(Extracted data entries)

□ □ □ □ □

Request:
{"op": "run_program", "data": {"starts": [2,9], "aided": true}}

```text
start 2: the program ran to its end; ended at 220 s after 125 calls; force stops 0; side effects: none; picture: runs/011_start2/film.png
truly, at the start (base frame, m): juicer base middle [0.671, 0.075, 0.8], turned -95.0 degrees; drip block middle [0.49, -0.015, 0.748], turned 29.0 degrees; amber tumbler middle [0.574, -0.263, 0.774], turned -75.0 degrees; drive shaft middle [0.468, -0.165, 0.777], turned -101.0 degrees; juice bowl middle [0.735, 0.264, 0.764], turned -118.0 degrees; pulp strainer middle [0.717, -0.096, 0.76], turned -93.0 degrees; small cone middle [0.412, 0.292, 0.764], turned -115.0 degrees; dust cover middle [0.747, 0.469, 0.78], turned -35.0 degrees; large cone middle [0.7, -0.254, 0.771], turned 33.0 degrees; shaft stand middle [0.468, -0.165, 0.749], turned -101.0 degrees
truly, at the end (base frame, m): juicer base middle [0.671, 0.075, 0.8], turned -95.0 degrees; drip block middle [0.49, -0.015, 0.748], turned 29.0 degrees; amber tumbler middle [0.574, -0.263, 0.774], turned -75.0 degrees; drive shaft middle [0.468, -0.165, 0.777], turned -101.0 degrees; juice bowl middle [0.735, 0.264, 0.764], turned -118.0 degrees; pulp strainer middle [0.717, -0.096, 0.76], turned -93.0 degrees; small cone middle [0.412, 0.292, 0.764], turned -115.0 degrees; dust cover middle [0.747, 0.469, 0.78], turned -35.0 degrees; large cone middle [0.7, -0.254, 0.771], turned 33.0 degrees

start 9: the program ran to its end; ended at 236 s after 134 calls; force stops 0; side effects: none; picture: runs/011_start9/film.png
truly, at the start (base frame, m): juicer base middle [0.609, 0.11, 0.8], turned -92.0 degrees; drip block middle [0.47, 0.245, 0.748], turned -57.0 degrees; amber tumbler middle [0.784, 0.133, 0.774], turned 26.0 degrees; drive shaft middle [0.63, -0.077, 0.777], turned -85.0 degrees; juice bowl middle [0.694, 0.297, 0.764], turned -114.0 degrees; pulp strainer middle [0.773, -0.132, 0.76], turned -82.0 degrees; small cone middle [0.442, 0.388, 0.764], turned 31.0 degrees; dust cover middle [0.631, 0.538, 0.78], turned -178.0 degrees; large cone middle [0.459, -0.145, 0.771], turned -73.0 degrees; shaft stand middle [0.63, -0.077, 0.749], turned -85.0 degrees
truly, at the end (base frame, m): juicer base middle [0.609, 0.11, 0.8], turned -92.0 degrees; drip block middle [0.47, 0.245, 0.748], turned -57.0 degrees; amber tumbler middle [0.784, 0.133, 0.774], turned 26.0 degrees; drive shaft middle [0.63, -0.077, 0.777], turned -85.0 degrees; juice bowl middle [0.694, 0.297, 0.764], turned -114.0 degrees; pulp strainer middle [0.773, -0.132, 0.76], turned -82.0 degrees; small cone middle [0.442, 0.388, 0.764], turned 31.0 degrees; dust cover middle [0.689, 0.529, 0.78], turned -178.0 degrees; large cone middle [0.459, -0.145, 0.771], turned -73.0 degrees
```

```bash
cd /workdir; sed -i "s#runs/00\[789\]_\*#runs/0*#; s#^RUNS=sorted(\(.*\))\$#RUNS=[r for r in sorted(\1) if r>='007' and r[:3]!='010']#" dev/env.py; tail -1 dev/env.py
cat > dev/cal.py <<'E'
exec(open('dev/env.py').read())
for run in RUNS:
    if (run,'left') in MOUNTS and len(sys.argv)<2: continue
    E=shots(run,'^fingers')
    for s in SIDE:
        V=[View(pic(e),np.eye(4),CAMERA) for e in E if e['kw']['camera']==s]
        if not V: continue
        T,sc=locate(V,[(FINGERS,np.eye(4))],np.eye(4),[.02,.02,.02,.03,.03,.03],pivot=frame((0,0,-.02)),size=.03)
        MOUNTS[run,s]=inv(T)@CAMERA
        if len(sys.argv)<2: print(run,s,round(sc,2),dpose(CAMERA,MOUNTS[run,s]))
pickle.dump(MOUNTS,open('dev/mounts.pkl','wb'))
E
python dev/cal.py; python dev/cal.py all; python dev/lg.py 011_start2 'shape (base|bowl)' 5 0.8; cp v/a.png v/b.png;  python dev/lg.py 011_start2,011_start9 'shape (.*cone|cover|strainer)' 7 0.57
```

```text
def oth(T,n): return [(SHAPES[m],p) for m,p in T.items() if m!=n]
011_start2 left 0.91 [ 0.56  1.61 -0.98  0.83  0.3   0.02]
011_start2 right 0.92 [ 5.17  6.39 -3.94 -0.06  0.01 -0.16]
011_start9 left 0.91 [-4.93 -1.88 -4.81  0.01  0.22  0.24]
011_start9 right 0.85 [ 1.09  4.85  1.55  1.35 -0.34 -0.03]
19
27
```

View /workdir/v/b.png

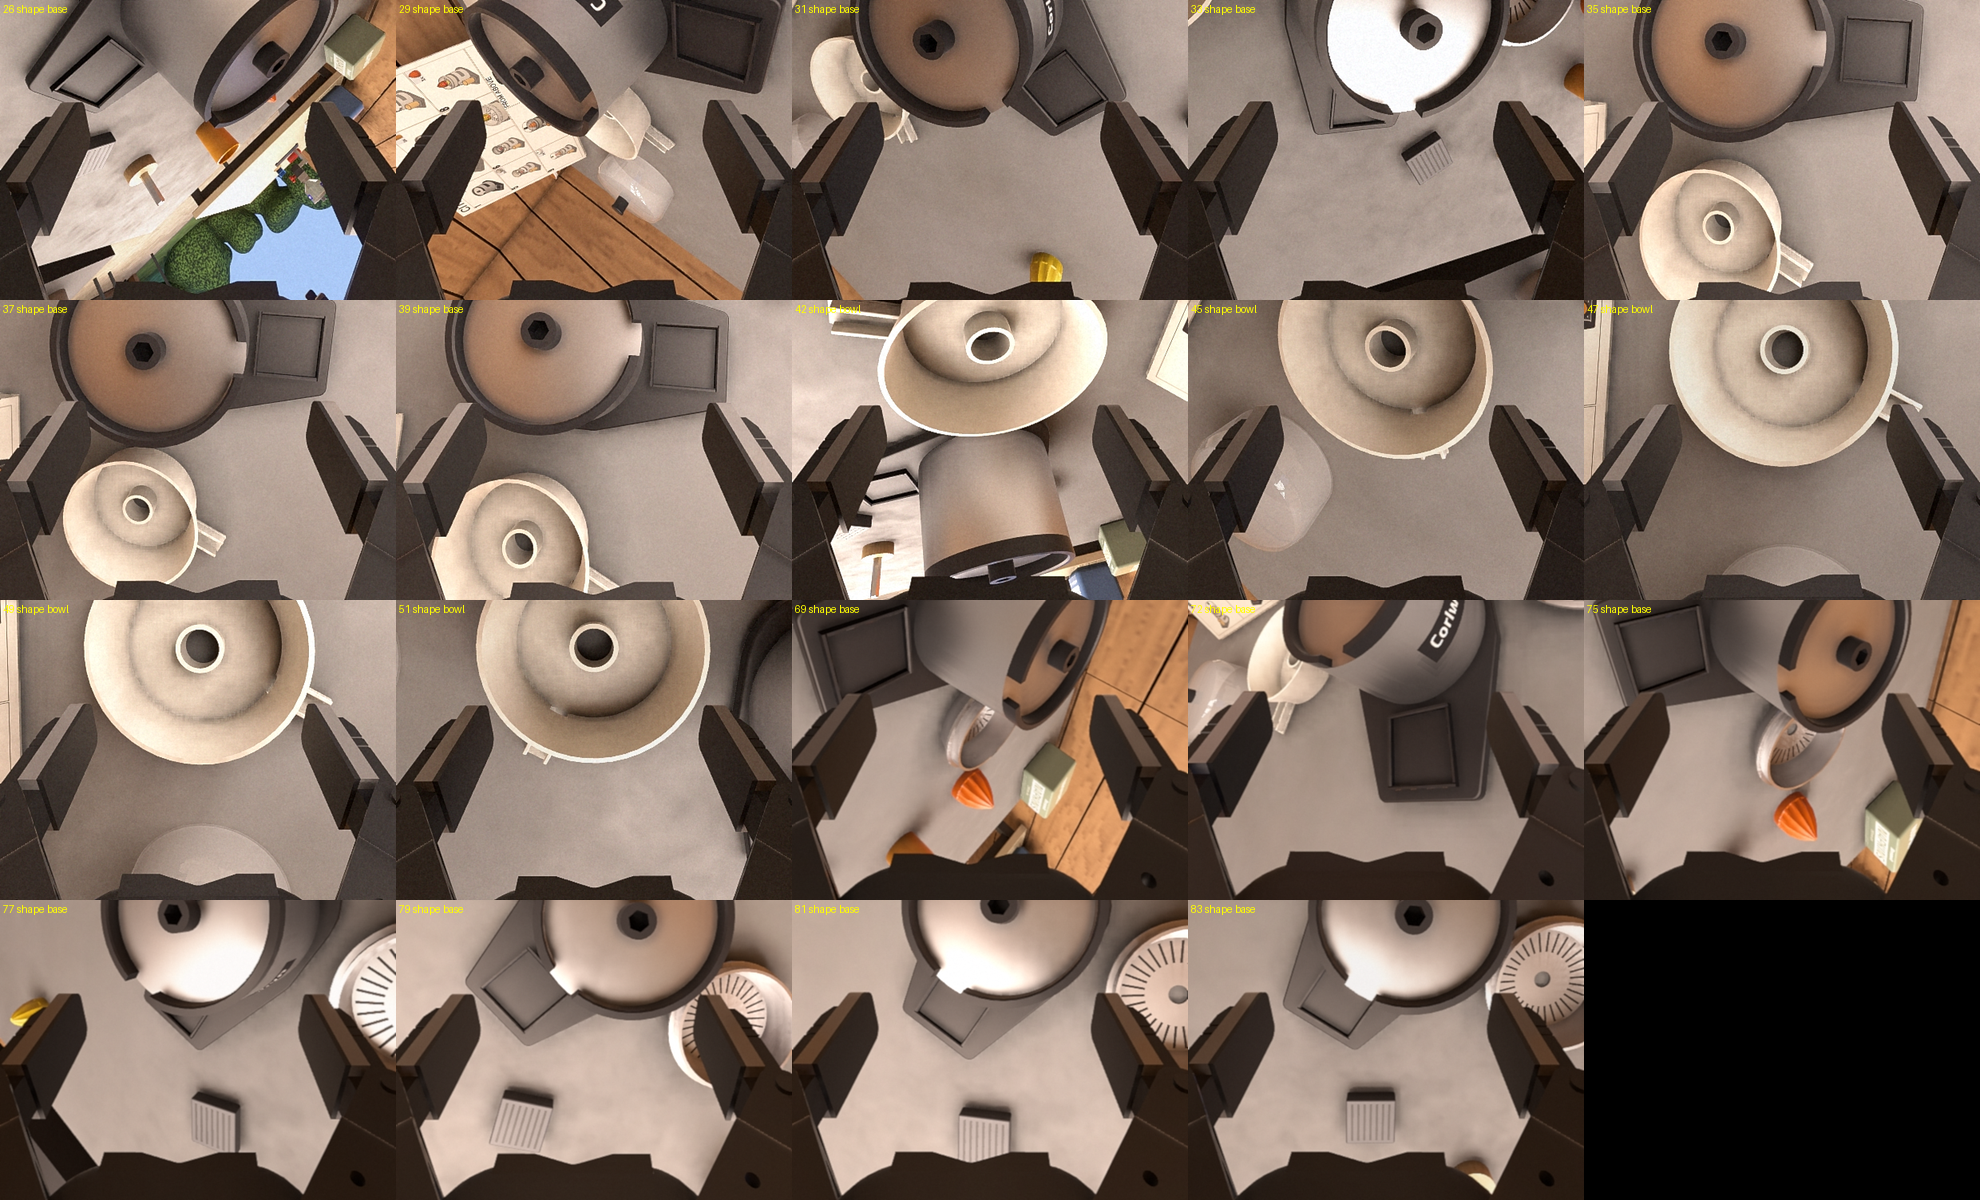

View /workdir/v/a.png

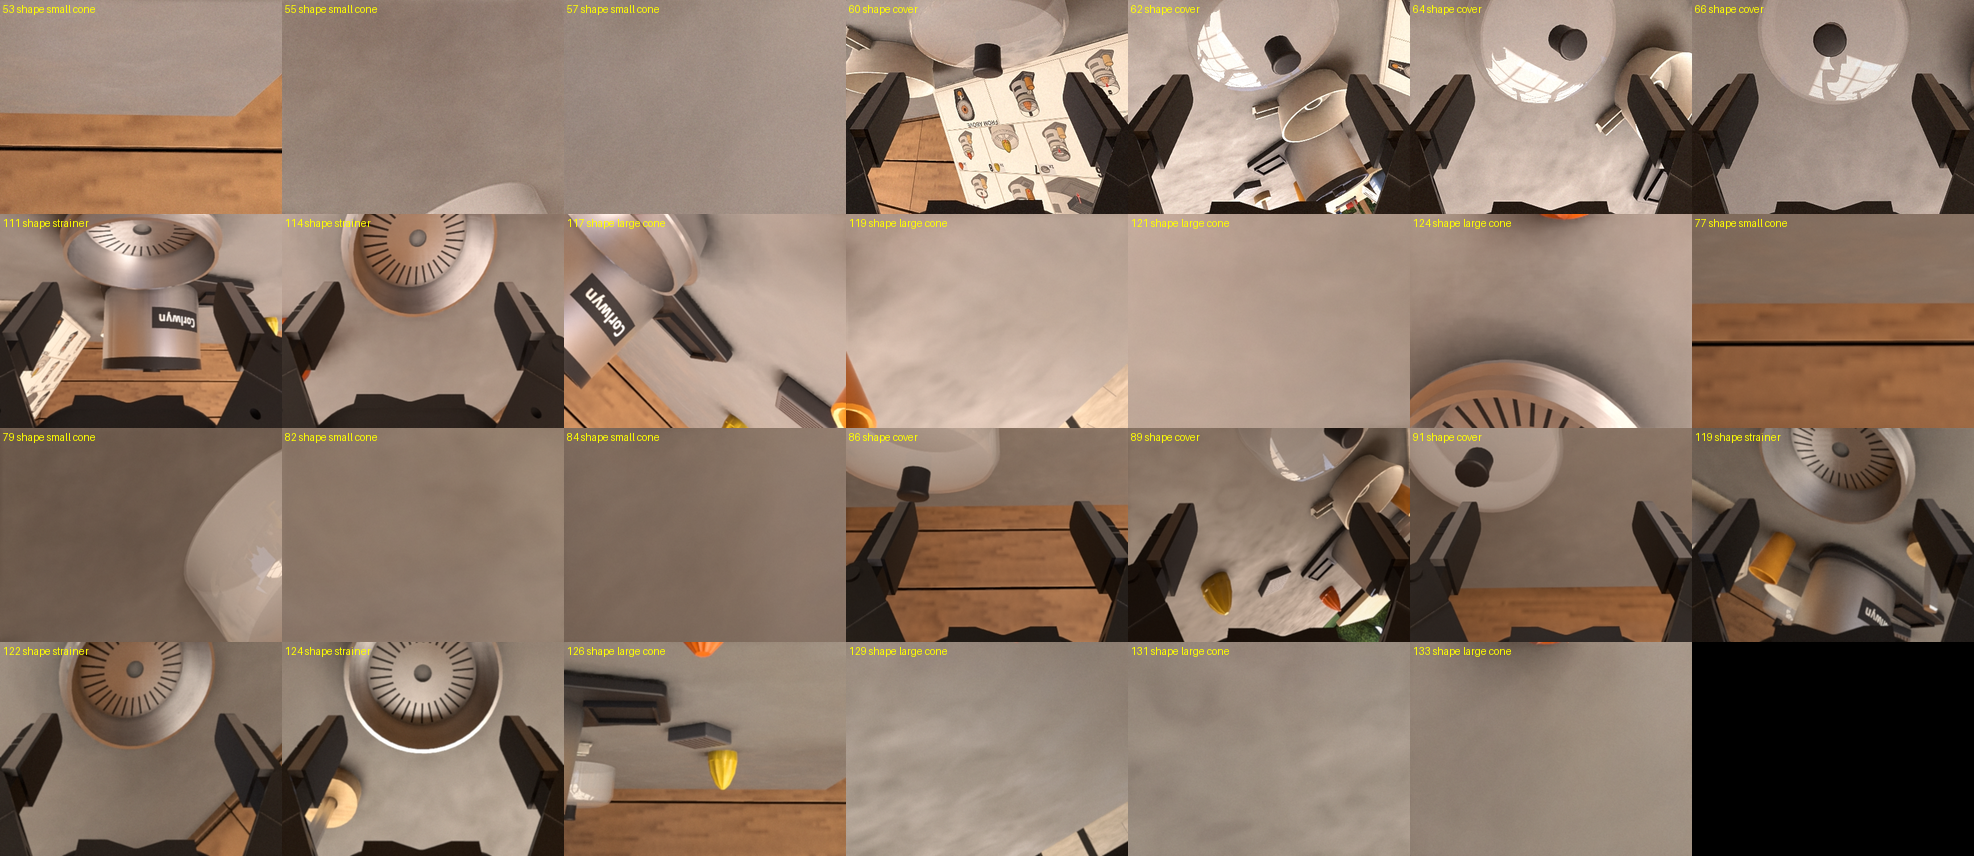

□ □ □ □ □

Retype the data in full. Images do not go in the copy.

Request:
{"op": "run_program", "data": {"starts": [2,9], "aided": true}}

```text
start 2: the program ran to its end; ended at 220 s after 125 calls; force stops 0; side effects: none; picture: runs/011_start2/film.png
truly, at the start (base frame, m): juicer base middle [0.671, 0.075, 0.8], turned -95.0 degrees; drip block middle [0.49, -0.015, 0.748], turned 29.0 degrees; amber tumbler middle [0.574, -0.263, 0.774], turned -75.0 degrees; drive shaft middle [0.468, -0.165, 0.777], turned -101.0 degrees; juice bowl middle [0.735, 0.264, 0.764], turned -118.0 degrees; pulp strainer middle [0.717, -0.096, 0.76], turned -93.0 degrees; small cone middle [0.412, 0.292, 0.764], turned -115.0 degrees; dust cover middle [0.747, 0.469, 0.78], turned -35.0 degrees; large cone middle [0.7, -0.254, 0.771], turned 33.0 degrees; shaft stand middle [0.468, -0.165, 0.749], turned -101.0 degrees
truly, at the end (base frame, m): juicer base middle [0.671, 0.075, 0.8], turned -95.0 degrees; drip block middle [0.49, -0.015, 0.748], turned 29.0 degrees; amber tumbler middle [0.574, -0.263, 0.774], turned -75.0 degrees; drive shaft middle [0.468, -0.165, 0.777], turned -101.0 degrees; juice bowl middle [0.735, 0.264, 0.764], turned -118.0 degrees; pulp strainer middle [0.717, -0.096, 0.76], turned -93.0 degrees; small cone middle [0.412, 0.292, 0.764], turned -115.0 degrees; dust cover middle [0.747, 0.469, 0.78], turned -35.0 degrees; large cone middle [0.7, -0.254, 0.771], turned 33.0 degrees

start 9: the program ran to its end; ended at 236 s after 134 calls; force stops 0; side effects: none; picture: runs/011_start9/film.png
truly, at the start (base frame, m): juicer base middle [0.609, 0.11, 0.8], turned -92.0 degrees; drip block middle [0.47, 0.245, 0.748], turned -57.0 degrees; amber tumbler middle [0.784, 0.133, 0.774], turned 26.0 degrees; drive shaft middle [0.63, -0.077, 0.777], turned -85.0 degrees; juice bowl middle [0.694, 0.297, 0.764], turned -114.0 degrees; pulp strainer middle [0.773, -0.132, 0.76], turned -82.0 degrees; small cone middle [0.442, 0.388, 0.764], turned 31.0 degrees; dust cover middle [0.631, 0.538, 0.78], turned -178.0 degrees; large cone middle [0.459, -0.145, 0.771], turned -73.0 degrees; shaft stand middle [0.63, -0.077, 0.749], turned -85.0 degrees
truly, at the end (base frame, m): juicer base middle [0.609, 0.11, 0.8], turned -92.0 degrees; drip block middle [0.47, 0.245, 0.748], turned -57.0 degrees; amber tumbler middle [0.784, 0.133, 0.774], turned 26.0 degrees; drive shaft middle [0.63, -0.077, 0.777], turned -85.0 degrees; juice bowl middle [0.694, 0.297, 0.764], turned -114.0 degrees; pulp strainer middle [0.773, -0.132, 0.76], turned -82.0 degrees; small cone middle [0.442, 0.388, 0.764], turned 31.0 degrees; dust cover middle [0.689, 0.529, 0.78], turned -178.0 degrees; large cone middle [0.459, -0.145, 0.771], turned -73.0 degrees
```

```bash
cd /workdir; sed -i "s#runs/00\[789\]_\*#runs/0*#; s#^RUNS=sorted(\(.*\))\$#RUNS=[r for r in sorted(\1) if r>='007' and r[:3]!='010']#" dev/env.py; tail -1 dev/env.py
cat > dev/cal.py <<'E'
exec(open('dev/env.py').read())
for run in RUNS:
    if (run,'left') in MOUNTS and len(sys.argv)<2: continue
    E=shots(run,'^fingers')
    for s in SIDE:
        V=[View(pic(e),np.eye(4),CAMERA) for e in E if e['kw']['camera']==s]
        if not V: continue
        T,sc=locate(V,[(FINGERS,np.eye(4))],np.eye(4),[.02,.02,.02,.03,.03,.03],pivot=frame((0,0,-.02)),size=.03)
        MOUNTS[run,s]=inv(T)@CAMERA
        if len(sys.argv)<2: print(run,s,round(sc,2),dpose(CAMERA,MOUNTS[run,s]))
pickle.dump(MOUNTS,open('dev/mounts.pkl','wb'))
E
python dev/cal.py; python dev/cal.py all; python dev/lg.py 011_start2 'shape (base|bowl)' 5 0.8; cp v/a.png v/b.png;  python dev/lg.py 011_start2,011_start9 'shape (.*cone|cover|strainer)' 7 0.57
```

```text
def oth(T,n): return [(SHAPES[m],p) for m,p in T.items() if m!=n]
011_start2 left 0.91 [ 0.56  1.61 -0.98  0.83  0.3   0.02]
011_start2 right 0.92 [ 5.17  6.39 -3.94 -0.06  0.01 -0.16]
011_start9 left 0.91 [-4.93 -1.88 -4.81  0.01  0.22  0.24]
011_start9 right 0.85 [ 1.09  4.85  1.55  1.35 -0.34 -0.03]
19
27
```

View /workdir/v/b.png


View /workdir/v/a.png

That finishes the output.